April 30, 2021

Refreshingly Candid

“We oscillate between the church that is and the one we’re willing to describe.”

Bill Knott

Long ago, I sat with 30 colleagues chosen to participate in “open conversation” training.

An external corporate communications expert had been retained to make presentations, moderate discussions, and empower attendees to speak freely about ideas that could improve employee morale and stimulate creative problem-solving.

For two very full days, we listened to short lectures and met in working groups, slowly warming to the idea that our employing organization actually wanted us to talk openly about the challenges we perceived—and propose possible solutions. In the final four hours, the conversation began to richly hum. The moderator moved from group to group, encouraging us to listen attentively to each other, speak clearly, and search for action steps.

Hearts began appearing on my colleagues’ sleeves: some of what was shared was painful, honest, raw. Even while telling difficult workplace stories, there was an unmistakable sense of hope and promise in the room.

“We oscillate between the church that is and the one we’re willing to describe.”

The final scheduled event was to be a sharing circle in which each participant identified some experience or truth they had learned.

Dazzled by two days of seeming safety, we never saw it coming. When the first person to whom the microphone was handed said, “Well, I just feel very fortunate to work in an organization that doesn’t have the kind of problems other companies do,” the hope, the light began to fade. One by one, participants surrendered to the growing expectation that only sweetly positive things could be shared. Gone were the difficult anecdotes of feeling marginalized or undervalued—the candid stories inhaled like fresh oxygen by those not used to corporate honesty.

When it came my turn to talk, I mumbled something platitudinous about the value of listening to each other, and quickly passed the microphone along.

I had been closely watching the moderator as the microphone progressed around the circle—and as the conversation regressed to earlier levels. She seemed more sad with each dull speech: it looked as though she was sinking into the floor, anticipating the failure of her efforts.

When at last the microphone reached her, she looked searchingly at each face in turn, and then said somber words: “I hope you remember your pain. Have a good afternoon.”

We were dismissed. More important, we missed a rare opportunity for honest conversation in our workplace. Creativity slid back between the covers of the three-ring binders. Candor sensed the atmosphere was not as safe as seemed, and camped beneath a chilly rainspout.
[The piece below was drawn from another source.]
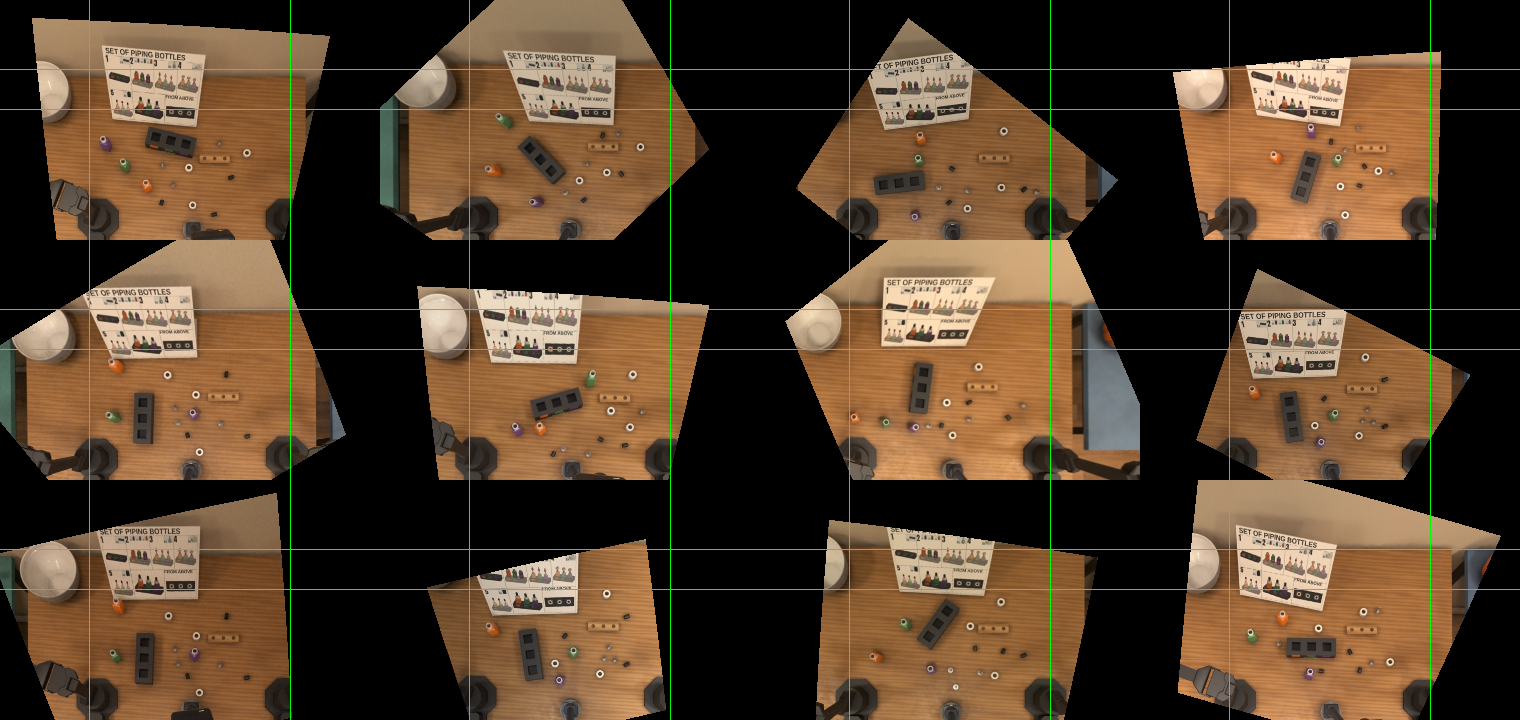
If that had been my only such sorrow, I wouldn’t be writing these words. But in a thousand church board meetings, in living rooms, in drear committee boardrooms, we oscillate between the church that is and the one we’re willing to describe.

Each time we skip the chance for careful and constructive candor, we illustrate our actual theology: The Holy Spirit may not move except at our direction. The preservation of our “corporate image”—our preferred way of seeing ourselves and our organizations—takes precedence over the Spirit’s call to listen attentively to each other, speak clearly, and search for action steps.

For a movement grounded—founded—on reform, this is a curious and unhistorical phenomenon. The first generations of Seventh-day Adventists spoke and wrote with a rigor their descendants now find troubling. The columns of this magazine in its first decade were alight with strong denunciations of slavery and the government that tolerated it, debates about the integrity of even such key church leaders as James and Ellen White, and biblical discussions about when the weekly Sabbath ought to begin—at sunset Friday, or at 6:00 p.m. No merit was attached to preserving a positive corporate image, for in fact, there was no structured organization yet. The underlying assumption in hundreds of clear-eyed, candid articles was that this journal and this movement would draw those unafraid to ask good questions, undismayed at discovering new answers, and undeterred in building a “more perfect union.”

We need—deserve—such clear, constructive candor in this fellowship today, even as we have become a complex, multi-layered, global movement. We owe each other thoughtful, prayerful honesty about our structures, policies, and practices.

Allegiance to the Spirit’s work will not let us do otherwise.